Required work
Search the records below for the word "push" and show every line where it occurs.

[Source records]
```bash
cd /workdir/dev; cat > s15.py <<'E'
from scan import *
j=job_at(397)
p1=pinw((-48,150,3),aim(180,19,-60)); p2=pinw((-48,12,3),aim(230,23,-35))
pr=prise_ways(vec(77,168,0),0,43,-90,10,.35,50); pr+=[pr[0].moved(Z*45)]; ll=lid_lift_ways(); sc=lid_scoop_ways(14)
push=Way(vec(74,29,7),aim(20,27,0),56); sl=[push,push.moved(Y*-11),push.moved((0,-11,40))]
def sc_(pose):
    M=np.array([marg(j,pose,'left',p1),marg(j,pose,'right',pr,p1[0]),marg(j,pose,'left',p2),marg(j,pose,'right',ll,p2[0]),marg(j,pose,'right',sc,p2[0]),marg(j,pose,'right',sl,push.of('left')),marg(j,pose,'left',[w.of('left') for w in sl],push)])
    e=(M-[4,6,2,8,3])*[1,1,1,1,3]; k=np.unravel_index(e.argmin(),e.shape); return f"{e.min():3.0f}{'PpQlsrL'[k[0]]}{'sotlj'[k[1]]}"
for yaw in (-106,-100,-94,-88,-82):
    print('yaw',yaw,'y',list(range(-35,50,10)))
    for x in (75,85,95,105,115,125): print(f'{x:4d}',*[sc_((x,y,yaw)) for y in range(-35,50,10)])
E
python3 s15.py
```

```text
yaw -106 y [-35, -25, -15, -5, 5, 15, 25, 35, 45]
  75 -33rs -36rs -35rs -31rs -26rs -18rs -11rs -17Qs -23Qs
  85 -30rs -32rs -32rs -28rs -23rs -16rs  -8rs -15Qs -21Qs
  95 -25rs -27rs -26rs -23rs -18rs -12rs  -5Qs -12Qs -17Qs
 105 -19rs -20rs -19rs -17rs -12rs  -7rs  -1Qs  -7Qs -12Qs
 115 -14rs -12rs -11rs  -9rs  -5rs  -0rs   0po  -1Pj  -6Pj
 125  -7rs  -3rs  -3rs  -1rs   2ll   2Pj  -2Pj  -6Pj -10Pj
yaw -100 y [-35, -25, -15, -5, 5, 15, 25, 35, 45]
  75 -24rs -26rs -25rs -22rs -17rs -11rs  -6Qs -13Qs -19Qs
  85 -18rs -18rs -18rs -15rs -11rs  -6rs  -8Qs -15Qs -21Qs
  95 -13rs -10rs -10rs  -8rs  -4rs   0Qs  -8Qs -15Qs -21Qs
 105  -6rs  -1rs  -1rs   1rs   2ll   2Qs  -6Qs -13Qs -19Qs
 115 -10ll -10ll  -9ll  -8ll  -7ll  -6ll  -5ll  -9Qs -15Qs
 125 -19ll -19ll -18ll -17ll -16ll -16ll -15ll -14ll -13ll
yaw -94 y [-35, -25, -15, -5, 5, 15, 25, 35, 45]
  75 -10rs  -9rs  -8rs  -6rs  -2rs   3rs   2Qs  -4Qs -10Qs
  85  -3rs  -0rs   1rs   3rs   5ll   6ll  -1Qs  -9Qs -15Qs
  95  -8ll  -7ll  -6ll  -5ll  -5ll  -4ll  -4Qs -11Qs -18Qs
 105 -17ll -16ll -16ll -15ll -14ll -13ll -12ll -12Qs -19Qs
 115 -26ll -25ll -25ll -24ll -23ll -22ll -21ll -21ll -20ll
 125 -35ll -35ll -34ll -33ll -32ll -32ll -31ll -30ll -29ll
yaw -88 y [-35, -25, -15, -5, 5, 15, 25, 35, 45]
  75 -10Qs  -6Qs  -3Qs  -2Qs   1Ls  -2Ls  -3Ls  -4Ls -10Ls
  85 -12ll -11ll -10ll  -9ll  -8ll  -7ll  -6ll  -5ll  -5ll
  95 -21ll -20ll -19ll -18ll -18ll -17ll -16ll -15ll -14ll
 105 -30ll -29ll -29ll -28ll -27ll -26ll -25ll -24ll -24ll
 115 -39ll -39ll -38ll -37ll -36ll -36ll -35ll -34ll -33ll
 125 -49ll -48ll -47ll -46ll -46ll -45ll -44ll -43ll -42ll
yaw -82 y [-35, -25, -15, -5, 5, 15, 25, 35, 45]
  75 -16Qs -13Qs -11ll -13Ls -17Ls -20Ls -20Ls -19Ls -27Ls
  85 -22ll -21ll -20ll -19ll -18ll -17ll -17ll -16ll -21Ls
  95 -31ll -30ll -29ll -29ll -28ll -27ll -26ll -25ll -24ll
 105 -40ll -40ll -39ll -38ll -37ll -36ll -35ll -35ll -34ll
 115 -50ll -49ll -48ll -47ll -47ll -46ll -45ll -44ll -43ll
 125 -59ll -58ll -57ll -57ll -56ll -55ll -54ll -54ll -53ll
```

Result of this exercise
push=Way(vec(74,29,7),aim(20,27,0),56); sl=[push,push.moved(Y*-11),push.moved((0,-11,40))]
    M=np.array([marg(j,pose,'left',p1),marg(j,pose,'right',pr,p1[0]),marg(j,pose,'left',p2),marg(j,pose,'right',ll,p2[0]),marg(j,pose,'right',sc,p2[0]),marg(j,pose,'right',sl,push.of('left')),marg(j,pose,'left',[w.of('left') for w in sl],push)])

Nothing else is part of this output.